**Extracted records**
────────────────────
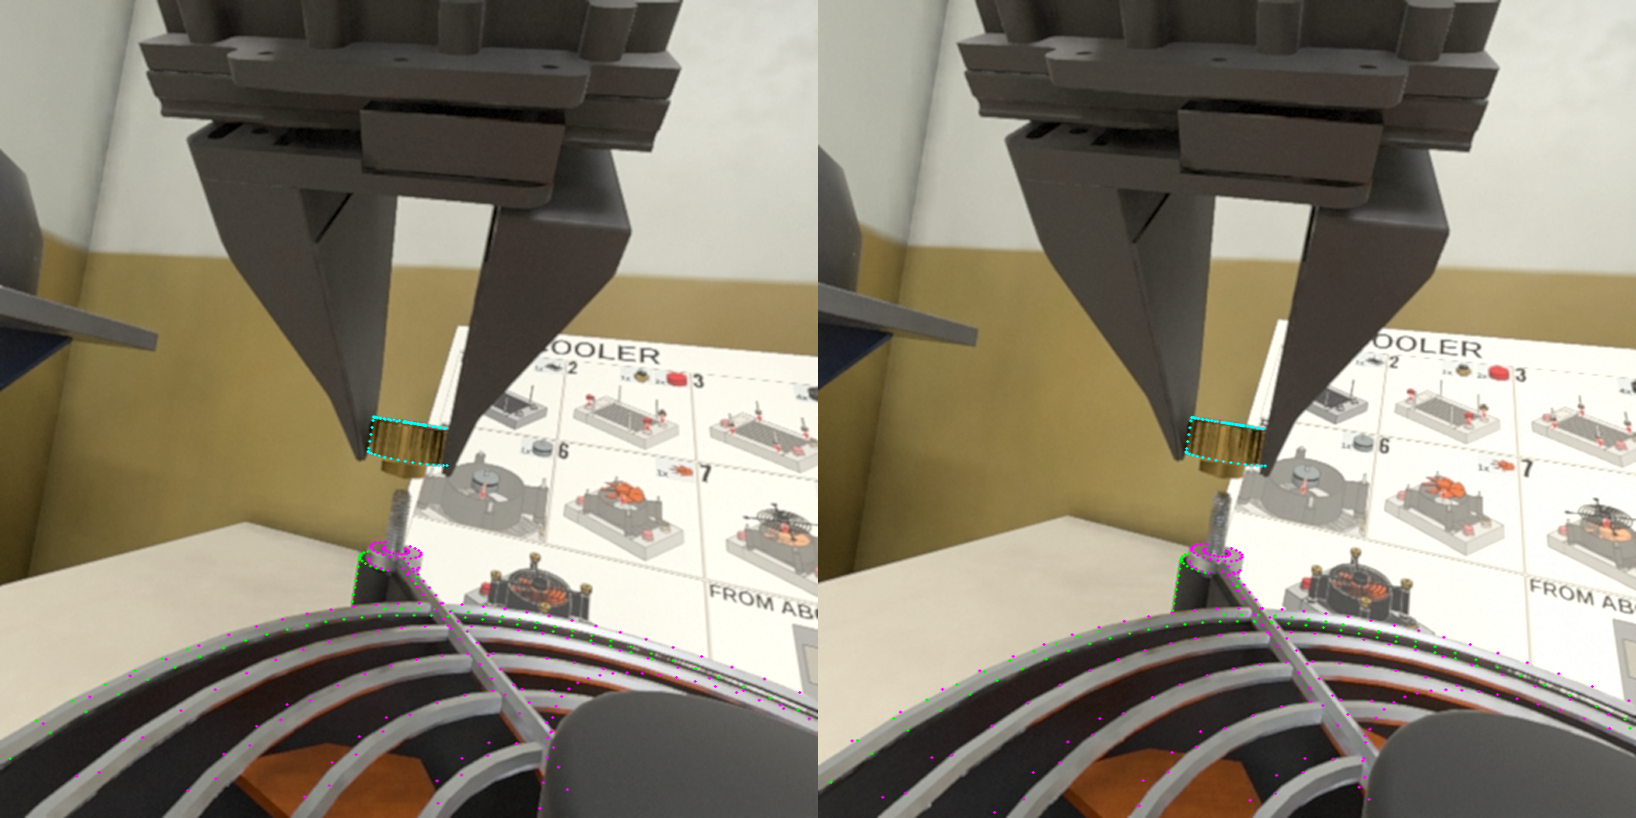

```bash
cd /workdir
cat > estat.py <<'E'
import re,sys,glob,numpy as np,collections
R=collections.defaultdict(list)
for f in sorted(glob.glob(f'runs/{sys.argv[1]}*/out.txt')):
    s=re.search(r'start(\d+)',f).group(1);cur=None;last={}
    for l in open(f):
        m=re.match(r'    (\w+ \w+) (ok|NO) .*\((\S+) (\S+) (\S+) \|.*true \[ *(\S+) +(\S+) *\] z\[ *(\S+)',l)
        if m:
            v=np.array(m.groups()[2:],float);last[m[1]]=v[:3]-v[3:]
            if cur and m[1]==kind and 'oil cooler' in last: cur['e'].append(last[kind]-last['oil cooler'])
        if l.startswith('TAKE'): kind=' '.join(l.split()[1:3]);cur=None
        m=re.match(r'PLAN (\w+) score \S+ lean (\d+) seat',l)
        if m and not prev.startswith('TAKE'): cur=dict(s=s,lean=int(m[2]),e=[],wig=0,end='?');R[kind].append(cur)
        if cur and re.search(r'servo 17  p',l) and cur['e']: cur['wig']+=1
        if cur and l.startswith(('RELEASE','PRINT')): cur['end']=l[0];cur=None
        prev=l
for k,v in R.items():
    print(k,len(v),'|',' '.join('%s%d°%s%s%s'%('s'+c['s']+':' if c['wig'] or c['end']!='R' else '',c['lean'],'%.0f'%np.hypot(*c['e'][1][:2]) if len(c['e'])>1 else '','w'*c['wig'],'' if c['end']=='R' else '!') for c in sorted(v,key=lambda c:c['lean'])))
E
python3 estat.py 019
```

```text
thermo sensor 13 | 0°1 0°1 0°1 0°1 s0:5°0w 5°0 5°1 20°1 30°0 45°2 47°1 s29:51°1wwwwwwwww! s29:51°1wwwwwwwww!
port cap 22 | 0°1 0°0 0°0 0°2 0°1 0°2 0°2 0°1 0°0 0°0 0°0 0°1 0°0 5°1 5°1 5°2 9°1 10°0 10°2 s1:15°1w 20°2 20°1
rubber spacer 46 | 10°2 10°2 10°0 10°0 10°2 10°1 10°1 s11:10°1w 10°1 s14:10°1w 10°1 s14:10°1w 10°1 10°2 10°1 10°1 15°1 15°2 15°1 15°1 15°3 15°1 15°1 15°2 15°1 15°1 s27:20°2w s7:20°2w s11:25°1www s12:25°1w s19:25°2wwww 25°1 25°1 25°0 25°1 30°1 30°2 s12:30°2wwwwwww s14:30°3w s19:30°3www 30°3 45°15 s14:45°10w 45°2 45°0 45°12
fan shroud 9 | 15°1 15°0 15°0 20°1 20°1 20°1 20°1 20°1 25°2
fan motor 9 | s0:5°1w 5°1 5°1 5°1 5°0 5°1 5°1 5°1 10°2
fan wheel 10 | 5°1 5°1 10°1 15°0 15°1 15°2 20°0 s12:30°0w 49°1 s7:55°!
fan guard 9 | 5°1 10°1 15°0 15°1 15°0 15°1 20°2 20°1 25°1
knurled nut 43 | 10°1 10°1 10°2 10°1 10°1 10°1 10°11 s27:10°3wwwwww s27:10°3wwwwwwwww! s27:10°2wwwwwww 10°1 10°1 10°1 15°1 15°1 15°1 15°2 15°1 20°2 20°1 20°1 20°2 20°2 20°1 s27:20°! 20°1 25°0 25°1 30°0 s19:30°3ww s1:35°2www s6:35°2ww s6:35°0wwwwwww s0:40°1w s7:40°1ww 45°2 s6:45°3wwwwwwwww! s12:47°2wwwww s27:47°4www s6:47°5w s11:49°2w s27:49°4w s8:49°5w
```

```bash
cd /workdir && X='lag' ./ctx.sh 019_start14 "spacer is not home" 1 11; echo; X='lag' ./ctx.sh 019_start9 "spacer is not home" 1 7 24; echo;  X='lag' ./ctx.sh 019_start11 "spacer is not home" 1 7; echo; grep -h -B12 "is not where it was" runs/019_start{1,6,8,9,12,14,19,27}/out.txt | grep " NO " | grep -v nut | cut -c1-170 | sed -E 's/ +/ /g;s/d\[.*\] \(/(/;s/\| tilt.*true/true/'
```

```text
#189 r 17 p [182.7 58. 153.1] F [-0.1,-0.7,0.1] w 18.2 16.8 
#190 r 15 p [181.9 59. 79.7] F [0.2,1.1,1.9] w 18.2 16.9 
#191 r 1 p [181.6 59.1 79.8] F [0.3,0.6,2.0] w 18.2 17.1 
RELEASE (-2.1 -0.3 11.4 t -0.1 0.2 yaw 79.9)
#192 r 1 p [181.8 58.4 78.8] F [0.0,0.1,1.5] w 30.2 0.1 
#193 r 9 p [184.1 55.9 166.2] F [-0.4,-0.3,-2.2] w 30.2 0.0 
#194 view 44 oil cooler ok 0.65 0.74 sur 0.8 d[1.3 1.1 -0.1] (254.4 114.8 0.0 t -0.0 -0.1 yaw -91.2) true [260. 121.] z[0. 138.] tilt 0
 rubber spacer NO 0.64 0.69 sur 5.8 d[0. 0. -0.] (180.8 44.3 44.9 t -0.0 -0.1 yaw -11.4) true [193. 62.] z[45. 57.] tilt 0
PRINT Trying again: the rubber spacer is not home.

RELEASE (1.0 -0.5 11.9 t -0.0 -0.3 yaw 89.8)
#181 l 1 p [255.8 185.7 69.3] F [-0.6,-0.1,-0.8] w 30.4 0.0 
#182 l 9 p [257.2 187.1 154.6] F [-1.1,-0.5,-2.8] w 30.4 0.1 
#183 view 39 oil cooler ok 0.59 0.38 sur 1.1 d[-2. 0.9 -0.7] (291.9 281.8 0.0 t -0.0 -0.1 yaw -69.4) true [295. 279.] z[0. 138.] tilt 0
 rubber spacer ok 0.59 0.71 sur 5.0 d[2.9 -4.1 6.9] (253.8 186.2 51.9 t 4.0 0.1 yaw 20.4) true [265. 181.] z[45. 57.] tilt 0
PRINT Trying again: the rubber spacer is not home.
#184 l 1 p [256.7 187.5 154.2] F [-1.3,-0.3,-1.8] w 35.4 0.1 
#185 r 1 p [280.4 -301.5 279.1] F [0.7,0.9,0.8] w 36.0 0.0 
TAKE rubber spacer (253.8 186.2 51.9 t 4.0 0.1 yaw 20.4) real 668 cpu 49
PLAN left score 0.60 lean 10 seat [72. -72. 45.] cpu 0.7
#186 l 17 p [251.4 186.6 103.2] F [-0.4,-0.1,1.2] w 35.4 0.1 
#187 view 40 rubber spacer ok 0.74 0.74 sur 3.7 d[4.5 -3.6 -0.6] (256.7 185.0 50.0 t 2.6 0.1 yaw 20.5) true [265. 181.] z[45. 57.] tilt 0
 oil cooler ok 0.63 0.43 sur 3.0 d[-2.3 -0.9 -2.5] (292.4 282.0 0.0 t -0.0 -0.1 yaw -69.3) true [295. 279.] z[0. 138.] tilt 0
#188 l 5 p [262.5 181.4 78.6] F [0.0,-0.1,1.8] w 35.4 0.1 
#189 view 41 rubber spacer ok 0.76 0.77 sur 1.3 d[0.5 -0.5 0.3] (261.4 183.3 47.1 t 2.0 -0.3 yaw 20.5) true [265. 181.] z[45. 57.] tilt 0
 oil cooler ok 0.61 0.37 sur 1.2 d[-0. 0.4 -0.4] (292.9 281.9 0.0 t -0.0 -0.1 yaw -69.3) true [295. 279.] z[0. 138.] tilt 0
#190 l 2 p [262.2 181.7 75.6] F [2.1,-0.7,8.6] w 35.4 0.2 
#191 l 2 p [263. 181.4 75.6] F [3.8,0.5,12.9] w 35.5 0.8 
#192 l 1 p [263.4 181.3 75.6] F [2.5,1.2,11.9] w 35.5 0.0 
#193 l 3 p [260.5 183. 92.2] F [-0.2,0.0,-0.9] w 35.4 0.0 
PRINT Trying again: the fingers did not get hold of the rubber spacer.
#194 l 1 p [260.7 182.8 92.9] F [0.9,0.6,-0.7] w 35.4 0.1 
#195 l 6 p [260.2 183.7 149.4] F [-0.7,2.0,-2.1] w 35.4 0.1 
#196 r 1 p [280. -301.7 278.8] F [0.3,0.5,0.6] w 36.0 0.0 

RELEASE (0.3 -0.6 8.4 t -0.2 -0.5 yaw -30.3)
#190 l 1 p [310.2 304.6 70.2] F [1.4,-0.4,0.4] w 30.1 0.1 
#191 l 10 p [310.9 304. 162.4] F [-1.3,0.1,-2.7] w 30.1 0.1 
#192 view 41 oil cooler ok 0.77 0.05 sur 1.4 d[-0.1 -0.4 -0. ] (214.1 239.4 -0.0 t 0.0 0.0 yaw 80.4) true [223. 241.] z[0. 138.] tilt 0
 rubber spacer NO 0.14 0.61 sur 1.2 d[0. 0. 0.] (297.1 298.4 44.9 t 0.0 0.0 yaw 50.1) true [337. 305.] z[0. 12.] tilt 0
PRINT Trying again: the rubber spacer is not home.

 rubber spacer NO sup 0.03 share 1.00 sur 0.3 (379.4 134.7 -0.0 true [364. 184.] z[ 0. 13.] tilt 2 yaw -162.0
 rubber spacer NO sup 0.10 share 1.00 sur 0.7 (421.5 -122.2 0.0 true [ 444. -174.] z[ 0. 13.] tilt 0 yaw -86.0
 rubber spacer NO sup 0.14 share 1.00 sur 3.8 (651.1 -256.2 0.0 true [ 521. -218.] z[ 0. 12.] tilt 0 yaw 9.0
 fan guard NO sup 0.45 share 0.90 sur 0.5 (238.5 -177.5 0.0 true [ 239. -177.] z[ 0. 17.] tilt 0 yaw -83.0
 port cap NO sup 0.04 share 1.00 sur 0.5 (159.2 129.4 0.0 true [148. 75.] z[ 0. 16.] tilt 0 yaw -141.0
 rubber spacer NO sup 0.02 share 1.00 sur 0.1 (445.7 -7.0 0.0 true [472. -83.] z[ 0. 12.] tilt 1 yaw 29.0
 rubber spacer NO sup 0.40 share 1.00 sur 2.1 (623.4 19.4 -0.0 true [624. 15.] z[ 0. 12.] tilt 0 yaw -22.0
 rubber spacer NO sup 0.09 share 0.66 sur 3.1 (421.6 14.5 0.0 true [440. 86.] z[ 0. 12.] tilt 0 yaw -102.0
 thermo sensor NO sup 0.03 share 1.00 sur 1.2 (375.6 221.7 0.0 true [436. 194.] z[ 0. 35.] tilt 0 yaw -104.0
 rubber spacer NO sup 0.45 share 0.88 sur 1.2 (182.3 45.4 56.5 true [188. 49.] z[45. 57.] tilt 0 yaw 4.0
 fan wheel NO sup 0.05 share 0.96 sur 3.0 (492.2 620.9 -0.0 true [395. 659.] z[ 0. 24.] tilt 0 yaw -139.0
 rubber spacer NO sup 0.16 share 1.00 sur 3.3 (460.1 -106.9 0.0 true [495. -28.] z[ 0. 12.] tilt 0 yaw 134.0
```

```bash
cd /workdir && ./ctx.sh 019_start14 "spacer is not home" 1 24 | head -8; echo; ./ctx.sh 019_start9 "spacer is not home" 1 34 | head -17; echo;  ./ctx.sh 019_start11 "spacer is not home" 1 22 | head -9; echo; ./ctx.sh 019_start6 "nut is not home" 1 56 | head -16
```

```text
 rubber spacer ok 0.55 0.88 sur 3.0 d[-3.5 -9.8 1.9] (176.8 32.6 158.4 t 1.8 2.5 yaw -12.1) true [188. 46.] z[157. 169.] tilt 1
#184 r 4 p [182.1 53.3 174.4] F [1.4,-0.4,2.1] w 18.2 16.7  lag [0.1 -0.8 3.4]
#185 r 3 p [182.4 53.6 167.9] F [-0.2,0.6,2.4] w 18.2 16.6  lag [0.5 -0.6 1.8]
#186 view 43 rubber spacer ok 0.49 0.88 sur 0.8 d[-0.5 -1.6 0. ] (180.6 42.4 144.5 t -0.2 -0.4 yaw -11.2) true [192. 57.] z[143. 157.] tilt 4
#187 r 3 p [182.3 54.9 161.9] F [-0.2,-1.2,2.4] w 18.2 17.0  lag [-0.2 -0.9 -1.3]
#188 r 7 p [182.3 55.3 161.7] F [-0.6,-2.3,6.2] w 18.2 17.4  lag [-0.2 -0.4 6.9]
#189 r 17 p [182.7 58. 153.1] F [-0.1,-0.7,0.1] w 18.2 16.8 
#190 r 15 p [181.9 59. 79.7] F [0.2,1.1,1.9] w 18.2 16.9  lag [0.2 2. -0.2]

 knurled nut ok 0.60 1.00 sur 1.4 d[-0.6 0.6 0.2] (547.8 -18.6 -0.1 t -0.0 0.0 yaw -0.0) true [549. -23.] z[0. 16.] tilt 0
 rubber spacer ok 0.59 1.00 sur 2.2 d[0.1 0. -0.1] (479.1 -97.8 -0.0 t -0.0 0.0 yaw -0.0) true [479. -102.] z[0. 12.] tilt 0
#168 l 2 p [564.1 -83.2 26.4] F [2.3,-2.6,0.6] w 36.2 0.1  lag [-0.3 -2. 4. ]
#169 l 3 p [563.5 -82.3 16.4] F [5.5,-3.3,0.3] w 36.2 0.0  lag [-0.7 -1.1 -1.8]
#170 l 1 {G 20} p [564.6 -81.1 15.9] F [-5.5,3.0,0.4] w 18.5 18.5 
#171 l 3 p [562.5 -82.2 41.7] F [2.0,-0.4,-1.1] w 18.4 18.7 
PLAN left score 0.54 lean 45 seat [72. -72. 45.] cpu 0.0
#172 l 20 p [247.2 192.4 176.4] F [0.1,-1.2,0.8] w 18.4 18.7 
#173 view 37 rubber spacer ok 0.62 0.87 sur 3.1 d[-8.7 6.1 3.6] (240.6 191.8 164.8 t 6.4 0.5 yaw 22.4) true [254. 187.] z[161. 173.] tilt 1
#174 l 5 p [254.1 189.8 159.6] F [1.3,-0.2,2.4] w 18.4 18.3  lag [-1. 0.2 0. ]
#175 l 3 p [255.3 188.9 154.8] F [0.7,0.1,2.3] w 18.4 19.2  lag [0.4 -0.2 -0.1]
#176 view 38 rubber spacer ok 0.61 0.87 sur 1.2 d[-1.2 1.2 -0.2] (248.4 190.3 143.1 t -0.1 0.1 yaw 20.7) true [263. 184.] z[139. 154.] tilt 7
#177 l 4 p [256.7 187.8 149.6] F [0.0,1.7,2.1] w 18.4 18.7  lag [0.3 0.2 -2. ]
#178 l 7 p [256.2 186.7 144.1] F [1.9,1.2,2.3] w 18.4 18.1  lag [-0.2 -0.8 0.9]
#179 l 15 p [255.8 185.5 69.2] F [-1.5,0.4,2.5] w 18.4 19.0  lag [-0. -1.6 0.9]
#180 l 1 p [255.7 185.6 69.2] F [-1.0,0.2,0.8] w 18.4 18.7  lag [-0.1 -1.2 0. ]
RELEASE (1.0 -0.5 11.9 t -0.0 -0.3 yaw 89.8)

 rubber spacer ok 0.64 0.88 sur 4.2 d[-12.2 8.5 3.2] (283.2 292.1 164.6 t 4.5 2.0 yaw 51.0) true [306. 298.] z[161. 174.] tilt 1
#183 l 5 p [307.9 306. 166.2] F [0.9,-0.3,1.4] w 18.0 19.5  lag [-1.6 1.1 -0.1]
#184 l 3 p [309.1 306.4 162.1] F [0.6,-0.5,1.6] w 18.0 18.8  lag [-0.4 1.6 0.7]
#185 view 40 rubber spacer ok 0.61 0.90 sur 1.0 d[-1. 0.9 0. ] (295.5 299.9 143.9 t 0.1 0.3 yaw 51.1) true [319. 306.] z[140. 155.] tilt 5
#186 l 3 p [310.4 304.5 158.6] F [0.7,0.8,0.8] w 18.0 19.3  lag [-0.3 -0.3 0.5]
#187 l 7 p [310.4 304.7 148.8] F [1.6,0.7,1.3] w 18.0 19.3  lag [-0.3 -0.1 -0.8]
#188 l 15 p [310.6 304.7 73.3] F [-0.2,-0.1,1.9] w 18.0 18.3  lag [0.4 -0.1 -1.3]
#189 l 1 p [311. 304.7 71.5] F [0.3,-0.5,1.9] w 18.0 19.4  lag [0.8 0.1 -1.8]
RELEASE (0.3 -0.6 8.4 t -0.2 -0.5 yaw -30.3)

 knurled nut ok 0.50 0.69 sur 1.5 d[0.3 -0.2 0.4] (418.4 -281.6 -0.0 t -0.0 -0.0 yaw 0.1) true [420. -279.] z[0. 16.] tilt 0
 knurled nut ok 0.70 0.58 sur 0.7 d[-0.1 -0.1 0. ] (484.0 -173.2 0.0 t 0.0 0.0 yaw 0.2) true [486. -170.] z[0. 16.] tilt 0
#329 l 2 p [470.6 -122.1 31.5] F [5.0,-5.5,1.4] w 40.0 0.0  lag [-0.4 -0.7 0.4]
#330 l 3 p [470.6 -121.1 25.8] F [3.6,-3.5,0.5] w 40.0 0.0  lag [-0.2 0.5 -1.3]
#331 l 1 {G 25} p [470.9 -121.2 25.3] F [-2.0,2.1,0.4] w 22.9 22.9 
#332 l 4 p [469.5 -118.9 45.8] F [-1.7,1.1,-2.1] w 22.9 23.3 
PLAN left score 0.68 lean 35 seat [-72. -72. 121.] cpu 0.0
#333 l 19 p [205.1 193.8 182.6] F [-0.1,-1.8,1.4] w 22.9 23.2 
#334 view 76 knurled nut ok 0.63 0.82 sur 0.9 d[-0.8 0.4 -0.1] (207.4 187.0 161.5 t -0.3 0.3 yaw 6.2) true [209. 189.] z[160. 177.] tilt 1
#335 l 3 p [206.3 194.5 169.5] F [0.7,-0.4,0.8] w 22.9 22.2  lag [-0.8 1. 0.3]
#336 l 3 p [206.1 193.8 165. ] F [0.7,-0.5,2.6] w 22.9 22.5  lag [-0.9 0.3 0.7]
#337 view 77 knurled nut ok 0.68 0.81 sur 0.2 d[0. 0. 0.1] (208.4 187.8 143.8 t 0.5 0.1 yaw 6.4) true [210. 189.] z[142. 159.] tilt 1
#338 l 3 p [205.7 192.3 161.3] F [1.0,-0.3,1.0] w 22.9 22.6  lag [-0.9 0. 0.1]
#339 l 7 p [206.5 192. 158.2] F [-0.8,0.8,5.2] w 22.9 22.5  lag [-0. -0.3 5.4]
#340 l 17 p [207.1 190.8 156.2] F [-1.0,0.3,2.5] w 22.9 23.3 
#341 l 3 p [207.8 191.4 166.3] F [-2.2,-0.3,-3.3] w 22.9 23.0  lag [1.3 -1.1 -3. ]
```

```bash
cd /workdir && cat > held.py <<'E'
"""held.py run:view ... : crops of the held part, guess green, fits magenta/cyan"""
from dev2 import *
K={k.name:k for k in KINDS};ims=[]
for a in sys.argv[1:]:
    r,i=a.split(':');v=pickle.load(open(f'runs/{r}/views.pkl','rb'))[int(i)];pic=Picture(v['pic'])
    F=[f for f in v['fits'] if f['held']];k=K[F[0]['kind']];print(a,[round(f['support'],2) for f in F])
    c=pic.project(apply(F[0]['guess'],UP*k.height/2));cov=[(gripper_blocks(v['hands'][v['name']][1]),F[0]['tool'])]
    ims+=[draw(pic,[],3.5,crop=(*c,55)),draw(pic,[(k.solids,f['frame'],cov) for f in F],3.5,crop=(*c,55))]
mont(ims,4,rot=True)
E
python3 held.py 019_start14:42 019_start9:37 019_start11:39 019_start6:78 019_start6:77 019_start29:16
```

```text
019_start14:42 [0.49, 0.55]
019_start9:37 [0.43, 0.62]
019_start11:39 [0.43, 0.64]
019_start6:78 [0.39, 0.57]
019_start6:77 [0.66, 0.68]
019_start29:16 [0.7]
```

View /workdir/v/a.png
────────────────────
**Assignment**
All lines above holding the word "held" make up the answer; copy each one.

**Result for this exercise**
cd /workdir && cat > held.py <<'E'
"""held.py run:view ... : crops of the held part, guess green, fits magenta/cyan"""
    F=[f for f in v['fits'] if f['held']];k=K[F[0]['kind']];print(a,[round(f['support'],2) for f in F])
python3 held.py 019_start14:42 019_start9:37 019_start11:39 019_start6:78 019_start6:77 019_start29:16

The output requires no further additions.